It’s a cool silver-grey in colour, weighs two and a half ounces and fits flexibly into your pocket. It opens easily to reveal words imaginatively chosen and arranged in sequences so absorbing and surprising that they can make you miss your bus stop. It costs £3.

Penguin’s Mini Moderns — there are 50 of them, to celebrate the 50th anniversary of Penguin Modern Classics — include a story in which a boy uses something very like Skype to call his mother and tell her he would like her to come and see him. She protests: ‘But I can see you!’ But it’s not the same through ‘the Machine’, he complains. ‘I see something like you in this plate, but I do not see you. I hear something like you through this telephone, but I do not hear you. That is why I want you to come.’

The satire might seem a little laboured, except that it was written more than a century ago. ‘The Machine Stops’ is by E. M. Forster and is one of many finds offered by this imaginative series, which — like its predecessor Penguin Pocket Classics — is partly a programme of trailers for good international 20th-century writing (not to speak of books published by Penguin) but also much more. Each Mini Modern is complete in itself — entire stories and novellas, no extracts — and, taken together, they give a refreshing new account of fictional modernity.

Most of the big names are here, of course: Kafka with his hideous 1914 fantasy of mechanised torture and execution, ‘In the Penal Colony’; Conrad, Kipling, Joyce, Virginia Woolf, Lawrence, Katherine Mansfield, Borges.
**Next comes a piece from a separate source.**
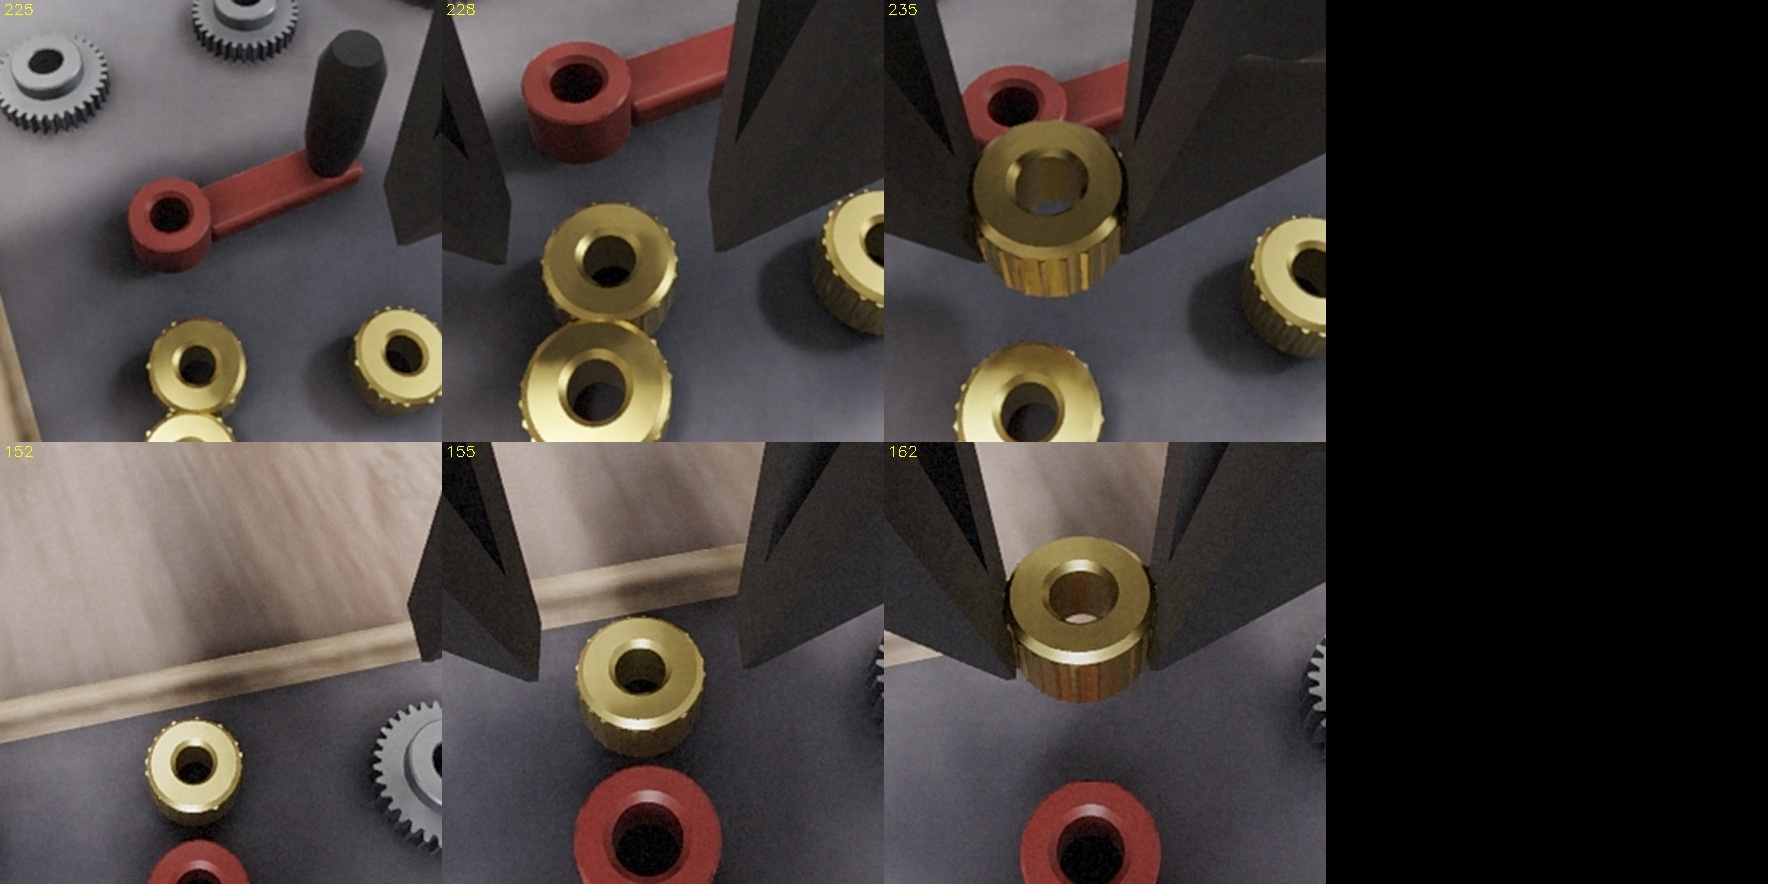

But among texts by these familiar 19th-century-born stylistic adventurers are some which are little known and which Penguin has only recently acquired. Robert Musil is represented by nine astonishing short pieces first published in translation by a provincial American small press in the 1980s; Stefan Zweig by a gripping Nazi-era novella about two chess players, one of whom has learned the game as a way of dealing with being interrogated.